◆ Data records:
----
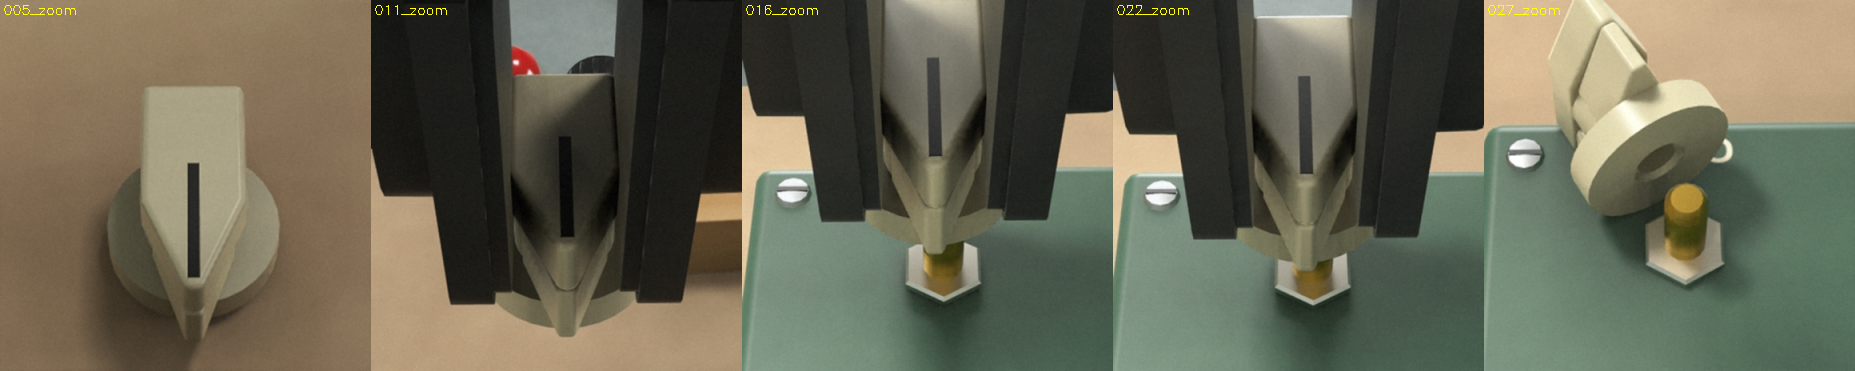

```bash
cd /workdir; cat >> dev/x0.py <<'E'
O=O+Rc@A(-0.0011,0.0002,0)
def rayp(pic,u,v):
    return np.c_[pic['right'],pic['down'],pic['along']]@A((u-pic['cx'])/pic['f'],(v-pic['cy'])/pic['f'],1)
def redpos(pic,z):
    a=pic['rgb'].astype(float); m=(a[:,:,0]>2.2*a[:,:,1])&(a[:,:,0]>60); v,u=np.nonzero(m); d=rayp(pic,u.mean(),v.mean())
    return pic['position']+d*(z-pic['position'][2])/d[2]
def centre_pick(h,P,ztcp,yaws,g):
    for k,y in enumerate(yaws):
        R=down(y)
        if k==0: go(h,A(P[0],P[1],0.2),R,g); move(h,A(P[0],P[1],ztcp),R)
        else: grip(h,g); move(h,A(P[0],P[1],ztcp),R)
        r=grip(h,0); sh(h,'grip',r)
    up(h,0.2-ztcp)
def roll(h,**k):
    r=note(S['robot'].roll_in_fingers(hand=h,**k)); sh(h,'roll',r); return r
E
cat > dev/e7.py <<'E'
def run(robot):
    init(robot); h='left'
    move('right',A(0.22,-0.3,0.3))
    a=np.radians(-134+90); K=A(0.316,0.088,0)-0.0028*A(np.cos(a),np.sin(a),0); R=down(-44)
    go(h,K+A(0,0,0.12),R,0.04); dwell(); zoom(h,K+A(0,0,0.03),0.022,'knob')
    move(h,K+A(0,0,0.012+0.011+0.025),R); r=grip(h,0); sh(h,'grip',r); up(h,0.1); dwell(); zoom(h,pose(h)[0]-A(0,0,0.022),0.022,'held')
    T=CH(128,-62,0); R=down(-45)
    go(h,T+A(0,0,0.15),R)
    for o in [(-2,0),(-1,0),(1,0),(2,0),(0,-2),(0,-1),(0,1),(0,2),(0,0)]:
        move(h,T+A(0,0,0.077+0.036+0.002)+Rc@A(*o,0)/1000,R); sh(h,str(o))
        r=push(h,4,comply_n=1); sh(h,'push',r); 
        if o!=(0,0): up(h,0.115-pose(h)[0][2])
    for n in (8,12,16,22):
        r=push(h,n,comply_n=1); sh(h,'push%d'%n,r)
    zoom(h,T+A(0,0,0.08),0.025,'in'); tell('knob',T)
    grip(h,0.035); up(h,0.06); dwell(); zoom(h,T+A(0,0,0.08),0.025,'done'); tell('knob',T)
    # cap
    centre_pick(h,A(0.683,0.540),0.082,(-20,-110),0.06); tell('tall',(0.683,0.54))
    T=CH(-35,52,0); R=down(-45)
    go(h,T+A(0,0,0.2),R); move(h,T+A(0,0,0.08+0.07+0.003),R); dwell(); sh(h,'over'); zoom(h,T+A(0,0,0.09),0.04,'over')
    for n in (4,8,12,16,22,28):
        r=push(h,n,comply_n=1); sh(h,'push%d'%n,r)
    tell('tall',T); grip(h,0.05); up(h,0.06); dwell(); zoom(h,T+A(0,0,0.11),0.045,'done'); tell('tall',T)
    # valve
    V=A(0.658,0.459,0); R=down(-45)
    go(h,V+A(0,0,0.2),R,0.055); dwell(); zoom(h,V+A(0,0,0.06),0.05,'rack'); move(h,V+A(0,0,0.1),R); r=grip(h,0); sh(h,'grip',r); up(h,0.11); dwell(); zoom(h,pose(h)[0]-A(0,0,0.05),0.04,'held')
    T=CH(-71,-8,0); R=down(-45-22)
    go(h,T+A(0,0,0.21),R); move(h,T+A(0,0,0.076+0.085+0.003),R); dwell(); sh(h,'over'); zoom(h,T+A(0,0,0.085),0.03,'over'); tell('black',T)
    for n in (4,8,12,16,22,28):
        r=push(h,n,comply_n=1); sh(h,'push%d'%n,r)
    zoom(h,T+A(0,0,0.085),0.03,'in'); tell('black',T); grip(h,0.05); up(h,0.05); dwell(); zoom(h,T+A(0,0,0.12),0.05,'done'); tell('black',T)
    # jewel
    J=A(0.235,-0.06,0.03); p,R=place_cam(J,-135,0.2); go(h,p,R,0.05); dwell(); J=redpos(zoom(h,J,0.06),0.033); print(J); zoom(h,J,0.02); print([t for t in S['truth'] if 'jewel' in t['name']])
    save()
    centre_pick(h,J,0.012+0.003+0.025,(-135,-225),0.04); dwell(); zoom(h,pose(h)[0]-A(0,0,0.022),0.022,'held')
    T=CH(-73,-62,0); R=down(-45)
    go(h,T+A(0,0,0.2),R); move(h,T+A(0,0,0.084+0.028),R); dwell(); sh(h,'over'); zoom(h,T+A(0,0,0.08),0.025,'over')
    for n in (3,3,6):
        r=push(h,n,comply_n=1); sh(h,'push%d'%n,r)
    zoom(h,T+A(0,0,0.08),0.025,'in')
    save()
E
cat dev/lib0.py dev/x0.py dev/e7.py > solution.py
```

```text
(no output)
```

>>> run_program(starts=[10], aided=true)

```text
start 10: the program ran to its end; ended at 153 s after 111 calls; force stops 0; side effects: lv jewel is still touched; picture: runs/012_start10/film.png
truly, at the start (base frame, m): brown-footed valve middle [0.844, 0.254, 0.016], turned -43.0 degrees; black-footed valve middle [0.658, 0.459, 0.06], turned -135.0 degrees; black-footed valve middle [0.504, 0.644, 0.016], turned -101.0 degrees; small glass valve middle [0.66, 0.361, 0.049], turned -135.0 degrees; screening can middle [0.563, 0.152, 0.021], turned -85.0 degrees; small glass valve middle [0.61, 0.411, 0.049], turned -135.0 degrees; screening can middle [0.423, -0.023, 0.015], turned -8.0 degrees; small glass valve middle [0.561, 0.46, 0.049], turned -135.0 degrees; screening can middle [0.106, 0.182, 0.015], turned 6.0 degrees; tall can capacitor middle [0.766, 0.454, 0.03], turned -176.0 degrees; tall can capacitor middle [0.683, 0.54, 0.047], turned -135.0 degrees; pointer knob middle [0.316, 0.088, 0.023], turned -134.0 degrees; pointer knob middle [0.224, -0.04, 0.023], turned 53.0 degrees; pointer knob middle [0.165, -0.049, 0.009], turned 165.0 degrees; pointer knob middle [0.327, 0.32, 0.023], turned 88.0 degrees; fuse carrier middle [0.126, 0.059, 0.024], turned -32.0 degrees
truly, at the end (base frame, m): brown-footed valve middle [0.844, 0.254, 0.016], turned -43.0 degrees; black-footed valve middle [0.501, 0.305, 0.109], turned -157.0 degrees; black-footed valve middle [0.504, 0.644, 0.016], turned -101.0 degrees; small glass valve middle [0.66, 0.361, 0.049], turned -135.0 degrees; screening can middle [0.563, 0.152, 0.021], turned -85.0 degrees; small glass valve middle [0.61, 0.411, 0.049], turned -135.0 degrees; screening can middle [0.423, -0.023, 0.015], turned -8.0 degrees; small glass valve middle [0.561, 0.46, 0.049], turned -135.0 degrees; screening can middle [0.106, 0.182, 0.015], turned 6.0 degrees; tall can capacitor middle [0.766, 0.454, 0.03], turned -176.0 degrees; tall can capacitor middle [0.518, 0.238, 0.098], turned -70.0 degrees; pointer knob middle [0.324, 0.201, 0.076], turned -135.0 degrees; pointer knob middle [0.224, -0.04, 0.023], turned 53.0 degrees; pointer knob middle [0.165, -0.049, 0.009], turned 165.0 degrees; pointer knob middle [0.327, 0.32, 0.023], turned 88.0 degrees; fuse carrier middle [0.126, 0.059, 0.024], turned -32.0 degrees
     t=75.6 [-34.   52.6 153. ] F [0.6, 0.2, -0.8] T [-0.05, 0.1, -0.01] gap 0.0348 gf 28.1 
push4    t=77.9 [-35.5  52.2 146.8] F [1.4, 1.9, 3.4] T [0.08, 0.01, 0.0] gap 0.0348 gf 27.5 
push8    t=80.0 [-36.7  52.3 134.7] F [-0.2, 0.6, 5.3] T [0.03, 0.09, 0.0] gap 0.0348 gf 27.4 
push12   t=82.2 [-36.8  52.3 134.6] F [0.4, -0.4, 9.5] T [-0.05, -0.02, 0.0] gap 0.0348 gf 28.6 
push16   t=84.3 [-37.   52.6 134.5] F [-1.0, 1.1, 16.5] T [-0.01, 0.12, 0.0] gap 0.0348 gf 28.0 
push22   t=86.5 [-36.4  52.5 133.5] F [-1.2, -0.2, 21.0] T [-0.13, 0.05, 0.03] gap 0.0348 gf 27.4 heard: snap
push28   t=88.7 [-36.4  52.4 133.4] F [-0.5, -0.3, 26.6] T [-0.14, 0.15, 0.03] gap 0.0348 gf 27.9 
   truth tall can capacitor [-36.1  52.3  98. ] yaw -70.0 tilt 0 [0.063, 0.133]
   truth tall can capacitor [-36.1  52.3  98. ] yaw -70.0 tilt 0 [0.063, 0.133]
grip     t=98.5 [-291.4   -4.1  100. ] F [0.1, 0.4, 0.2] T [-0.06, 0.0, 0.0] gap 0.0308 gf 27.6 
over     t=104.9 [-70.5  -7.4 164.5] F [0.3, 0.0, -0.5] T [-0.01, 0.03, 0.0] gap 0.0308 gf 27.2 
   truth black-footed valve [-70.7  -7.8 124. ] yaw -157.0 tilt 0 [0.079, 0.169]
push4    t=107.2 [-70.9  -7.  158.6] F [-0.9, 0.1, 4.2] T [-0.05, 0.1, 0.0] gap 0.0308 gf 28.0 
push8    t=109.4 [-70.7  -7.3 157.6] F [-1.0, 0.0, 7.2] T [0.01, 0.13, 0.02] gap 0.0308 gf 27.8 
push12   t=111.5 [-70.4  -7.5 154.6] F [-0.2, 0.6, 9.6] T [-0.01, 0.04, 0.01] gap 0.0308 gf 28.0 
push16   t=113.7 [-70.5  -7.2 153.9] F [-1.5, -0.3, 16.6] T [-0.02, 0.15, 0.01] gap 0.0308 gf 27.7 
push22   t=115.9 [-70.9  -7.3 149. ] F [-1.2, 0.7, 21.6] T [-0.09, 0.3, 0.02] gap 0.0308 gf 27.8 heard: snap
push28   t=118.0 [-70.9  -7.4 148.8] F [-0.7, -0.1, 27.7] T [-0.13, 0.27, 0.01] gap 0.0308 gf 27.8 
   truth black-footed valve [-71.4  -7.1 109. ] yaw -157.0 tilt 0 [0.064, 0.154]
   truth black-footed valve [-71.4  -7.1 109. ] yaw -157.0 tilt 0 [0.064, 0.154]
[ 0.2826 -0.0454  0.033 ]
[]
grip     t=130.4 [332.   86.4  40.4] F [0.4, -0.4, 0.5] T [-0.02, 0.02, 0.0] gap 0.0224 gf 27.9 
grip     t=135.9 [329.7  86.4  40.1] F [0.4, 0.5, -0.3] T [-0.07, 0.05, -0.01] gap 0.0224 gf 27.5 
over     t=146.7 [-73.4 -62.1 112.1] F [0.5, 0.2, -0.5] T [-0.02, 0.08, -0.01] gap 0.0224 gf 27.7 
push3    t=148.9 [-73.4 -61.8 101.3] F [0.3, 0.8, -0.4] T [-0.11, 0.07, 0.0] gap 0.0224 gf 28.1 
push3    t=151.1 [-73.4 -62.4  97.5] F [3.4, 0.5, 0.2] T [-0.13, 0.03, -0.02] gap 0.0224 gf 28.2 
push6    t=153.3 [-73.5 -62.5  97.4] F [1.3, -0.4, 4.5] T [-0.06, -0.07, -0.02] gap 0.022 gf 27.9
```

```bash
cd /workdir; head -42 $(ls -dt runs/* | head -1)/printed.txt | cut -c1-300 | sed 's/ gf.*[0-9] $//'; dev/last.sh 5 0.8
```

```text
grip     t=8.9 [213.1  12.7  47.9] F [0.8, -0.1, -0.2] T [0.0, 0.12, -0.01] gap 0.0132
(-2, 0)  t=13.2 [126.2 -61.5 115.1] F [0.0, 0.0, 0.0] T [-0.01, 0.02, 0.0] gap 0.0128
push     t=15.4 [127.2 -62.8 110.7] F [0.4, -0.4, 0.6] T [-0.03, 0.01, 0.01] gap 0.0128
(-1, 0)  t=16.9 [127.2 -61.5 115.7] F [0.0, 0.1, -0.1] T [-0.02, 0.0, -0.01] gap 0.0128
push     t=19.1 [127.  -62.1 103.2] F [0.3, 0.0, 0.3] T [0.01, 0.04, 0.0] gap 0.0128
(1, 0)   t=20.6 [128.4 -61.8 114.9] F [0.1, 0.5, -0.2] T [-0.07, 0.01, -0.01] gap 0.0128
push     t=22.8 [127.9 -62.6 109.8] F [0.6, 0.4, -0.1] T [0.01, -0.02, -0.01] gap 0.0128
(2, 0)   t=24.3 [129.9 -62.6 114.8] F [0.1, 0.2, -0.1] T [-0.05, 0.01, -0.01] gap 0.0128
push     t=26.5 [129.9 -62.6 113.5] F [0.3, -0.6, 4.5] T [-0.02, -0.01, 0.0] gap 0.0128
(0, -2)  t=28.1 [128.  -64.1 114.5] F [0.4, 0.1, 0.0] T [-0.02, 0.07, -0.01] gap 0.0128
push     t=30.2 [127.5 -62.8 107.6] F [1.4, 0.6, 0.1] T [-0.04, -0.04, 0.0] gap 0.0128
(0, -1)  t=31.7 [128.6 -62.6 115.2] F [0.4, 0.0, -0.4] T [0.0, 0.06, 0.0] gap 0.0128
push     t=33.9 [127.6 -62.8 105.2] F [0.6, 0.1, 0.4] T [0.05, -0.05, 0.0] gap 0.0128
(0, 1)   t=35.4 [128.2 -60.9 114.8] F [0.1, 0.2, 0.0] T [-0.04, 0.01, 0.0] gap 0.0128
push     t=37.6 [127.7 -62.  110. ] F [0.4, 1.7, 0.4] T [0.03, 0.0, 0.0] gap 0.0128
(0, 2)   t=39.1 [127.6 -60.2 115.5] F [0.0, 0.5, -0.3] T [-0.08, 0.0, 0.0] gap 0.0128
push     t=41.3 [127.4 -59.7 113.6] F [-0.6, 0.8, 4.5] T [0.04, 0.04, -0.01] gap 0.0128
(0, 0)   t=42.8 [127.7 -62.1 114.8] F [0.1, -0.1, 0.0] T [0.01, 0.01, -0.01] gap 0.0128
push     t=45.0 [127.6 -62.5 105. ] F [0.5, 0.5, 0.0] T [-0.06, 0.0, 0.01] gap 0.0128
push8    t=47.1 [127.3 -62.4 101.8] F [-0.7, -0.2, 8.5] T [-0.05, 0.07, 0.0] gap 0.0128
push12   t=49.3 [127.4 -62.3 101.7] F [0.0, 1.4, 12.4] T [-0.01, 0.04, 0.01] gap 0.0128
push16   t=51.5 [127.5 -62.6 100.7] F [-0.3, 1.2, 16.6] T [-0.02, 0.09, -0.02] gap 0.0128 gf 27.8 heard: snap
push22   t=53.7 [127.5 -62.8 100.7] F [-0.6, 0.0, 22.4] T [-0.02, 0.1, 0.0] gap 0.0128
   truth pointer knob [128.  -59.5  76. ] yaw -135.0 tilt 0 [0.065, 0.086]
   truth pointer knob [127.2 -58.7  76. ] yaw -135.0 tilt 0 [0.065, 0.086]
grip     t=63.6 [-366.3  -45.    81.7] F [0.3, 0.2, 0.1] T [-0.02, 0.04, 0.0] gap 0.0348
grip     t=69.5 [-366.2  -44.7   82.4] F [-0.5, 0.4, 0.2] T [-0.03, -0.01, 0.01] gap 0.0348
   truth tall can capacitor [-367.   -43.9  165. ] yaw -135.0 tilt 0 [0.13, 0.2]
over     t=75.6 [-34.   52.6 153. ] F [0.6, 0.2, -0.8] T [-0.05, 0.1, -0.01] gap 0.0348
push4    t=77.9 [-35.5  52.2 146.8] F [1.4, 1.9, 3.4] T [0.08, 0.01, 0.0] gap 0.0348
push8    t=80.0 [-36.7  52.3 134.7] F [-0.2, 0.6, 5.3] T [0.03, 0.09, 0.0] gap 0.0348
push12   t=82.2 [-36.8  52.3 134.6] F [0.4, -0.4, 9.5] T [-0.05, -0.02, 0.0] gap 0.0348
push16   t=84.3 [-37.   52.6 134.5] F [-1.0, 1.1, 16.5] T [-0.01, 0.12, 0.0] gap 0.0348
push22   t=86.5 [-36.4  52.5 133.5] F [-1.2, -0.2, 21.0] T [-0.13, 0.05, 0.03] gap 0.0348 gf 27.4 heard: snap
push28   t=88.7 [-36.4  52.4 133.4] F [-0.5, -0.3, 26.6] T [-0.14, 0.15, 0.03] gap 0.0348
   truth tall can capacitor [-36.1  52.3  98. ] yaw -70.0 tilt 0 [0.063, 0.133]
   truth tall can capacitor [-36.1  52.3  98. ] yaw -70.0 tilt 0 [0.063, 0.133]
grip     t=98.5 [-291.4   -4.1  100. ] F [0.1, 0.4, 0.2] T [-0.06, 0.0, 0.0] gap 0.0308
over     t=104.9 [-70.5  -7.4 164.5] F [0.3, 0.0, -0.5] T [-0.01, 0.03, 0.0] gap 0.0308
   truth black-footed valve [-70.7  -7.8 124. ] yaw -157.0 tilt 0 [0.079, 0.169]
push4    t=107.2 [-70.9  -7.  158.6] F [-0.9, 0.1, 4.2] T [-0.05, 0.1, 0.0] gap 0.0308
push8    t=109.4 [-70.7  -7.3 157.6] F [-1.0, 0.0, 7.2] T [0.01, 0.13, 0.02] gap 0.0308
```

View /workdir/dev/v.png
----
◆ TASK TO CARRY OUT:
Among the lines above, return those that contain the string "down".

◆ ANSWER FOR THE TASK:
    return np.c_[pic['right'],pic['down'],pic['along']]@A((u-pic['cx'])/pic['f'],(v-pic['cy'])/pic['f'],1)
        R=down(y)
    a=np.radians(-134+90); K=A(0.316,0.088,0)-0.0028*A(np.cos(a),np.sin(a),0); R=down(-44)
    T=CH(128,-62,0); R=down(-45)
    T=CH(-35,52,0); R=down(-45)
    V=A(0.658,0.459,0); R=down(-45)
    T=CH(-71,-8,0); R=down(-45-22)
    T=CH(-73,-62,0); R=down(-45)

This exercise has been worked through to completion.